BC to cut interest rates to anticipate the external crisis could go wrong, as in 2011, says Itaú – 03/15/2023 – Market
The problems in the American banking system and the possibility that the US central bank suspends the process of raising interest rates there still do not justify a cut in the basic rate in Brazil. This is the opinion of Itaú Unibanco’s chief economist, Mario Mesquita.
He recalls that in 2011 the Central Bank of Brazil tried to anticipate a supposed problem in the financial system in Europe and gave a hard horse to monetary policy: it cut interest rates about 45 days after announcing an increase in the basic rate.
The result, however, was an increase in inflation, which meant that the Central Bank had to raise the rate to even higher levels later on.
“We still have high inflation, expectations far from the target.
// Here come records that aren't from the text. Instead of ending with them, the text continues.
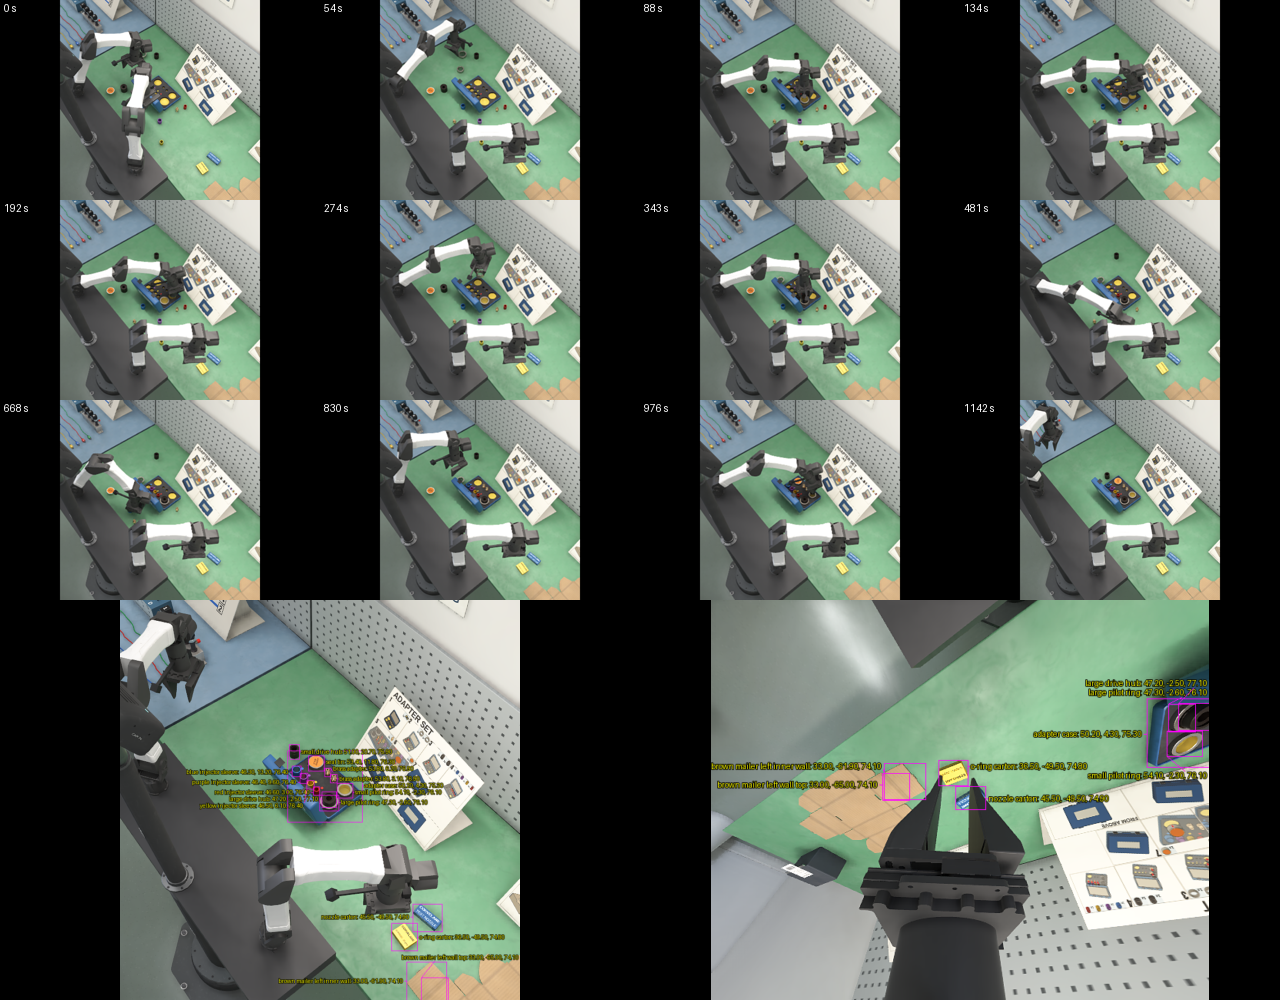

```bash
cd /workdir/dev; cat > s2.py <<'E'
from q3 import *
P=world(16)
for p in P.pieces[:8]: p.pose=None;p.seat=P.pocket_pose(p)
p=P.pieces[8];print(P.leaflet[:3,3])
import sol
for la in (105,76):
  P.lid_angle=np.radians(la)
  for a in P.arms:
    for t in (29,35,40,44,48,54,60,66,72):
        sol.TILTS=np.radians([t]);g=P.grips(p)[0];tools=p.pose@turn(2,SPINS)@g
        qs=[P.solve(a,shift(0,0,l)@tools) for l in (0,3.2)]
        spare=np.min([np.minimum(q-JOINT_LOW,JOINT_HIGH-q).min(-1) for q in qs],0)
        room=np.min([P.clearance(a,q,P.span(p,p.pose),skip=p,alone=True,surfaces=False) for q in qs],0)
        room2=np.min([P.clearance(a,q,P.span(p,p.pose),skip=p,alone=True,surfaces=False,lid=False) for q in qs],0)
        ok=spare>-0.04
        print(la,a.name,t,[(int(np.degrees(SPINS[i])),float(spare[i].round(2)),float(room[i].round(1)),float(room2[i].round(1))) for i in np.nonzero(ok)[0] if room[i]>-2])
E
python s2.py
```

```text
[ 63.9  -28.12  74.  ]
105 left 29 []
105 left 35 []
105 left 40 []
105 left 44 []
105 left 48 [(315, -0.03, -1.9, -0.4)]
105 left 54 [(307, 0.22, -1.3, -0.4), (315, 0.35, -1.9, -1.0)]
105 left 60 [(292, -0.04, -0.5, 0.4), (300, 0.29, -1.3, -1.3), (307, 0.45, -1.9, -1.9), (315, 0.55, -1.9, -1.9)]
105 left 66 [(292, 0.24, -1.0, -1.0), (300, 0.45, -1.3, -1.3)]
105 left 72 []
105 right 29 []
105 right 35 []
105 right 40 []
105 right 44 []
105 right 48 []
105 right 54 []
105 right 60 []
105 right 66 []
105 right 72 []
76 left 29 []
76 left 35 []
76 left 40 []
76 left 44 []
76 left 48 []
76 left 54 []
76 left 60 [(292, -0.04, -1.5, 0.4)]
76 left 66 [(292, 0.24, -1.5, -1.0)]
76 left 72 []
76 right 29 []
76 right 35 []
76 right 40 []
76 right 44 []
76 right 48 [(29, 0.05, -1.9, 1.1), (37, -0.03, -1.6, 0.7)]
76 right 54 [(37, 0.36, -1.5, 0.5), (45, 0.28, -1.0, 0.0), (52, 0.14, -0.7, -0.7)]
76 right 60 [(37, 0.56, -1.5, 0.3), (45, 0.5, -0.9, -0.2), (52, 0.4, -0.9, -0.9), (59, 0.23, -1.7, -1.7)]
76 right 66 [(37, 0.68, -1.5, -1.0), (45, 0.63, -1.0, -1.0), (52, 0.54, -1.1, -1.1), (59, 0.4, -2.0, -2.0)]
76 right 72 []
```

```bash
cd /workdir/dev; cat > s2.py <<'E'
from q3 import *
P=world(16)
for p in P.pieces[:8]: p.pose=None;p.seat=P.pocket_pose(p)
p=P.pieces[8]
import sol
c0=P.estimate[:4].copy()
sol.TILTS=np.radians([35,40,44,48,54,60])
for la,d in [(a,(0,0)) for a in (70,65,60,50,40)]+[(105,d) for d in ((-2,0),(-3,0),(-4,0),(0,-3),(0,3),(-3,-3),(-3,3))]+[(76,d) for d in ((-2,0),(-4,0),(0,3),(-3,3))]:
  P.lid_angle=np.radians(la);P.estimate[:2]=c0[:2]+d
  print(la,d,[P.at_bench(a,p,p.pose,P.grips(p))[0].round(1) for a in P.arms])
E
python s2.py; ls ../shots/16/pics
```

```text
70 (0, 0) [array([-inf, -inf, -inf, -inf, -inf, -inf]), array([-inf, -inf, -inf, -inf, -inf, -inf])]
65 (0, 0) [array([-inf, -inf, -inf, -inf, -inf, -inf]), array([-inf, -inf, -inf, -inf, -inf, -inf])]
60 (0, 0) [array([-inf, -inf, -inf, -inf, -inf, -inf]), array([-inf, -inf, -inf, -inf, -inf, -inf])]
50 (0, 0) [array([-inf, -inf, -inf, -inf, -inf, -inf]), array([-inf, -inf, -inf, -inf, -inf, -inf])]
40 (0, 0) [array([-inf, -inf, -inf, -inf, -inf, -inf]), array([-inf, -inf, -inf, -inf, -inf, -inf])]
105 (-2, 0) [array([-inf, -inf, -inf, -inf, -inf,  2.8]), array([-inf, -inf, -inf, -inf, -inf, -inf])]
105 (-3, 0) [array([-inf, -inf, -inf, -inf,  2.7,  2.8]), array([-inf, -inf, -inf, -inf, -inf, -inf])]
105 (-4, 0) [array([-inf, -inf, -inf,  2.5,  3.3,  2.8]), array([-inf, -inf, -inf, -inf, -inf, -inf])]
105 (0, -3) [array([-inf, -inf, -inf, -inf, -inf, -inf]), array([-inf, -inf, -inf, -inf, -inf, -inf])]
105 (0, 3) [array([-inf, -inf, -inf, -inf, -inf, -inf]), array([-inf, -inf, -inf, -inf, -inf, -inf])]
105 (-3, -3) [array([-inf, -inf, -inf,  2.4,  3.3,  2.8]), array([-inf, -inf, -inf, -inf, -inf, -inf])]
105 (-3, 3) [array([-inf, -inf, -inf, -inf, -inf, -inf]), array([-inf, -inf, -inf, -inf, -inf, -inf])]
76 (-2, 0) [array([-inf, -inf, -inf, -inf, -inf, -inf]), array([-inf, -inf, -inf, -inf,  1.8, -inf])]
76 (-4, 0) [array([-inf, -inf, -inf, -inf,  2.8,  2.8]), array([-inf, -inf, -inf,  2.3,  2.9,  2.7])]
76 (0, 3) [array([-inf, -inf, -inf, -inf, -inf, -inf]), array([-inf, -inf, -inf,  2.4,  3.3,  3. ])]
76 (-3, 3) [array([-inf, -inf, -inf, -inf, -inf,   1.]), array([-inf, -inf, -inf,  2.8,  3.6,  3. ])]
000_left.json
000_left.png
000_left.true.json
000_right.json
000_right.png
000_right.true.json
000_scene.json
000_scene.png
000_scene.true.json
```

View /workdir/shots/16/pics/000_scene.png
Cutting interest rates now in the short term would be risky, with a high chance of going wrong. When in 2011 the Central Bank sought to anticipate the negative shock, putting the target of inflation, it went very wrong,” said Mesquita.
He says that a halt in the US interest rate hike process, or a lower increase than previously projected, are not enough to change the monetary policy scenario in Brazil, although they are factors that should enter into the BC’s projection model, to assessment of the impact on inflation.
Itaú assesses that the most likely scenario is an increase of 0.25 percentage points in US interest rates next week, although the possibility of a pause in monetary tightening is not ruled out if the banking crisis proves to be more serious in the coming days. The bank projects that the rate will go from the ceiling of 4.75% to 5.75% this year, without cuts before 2024.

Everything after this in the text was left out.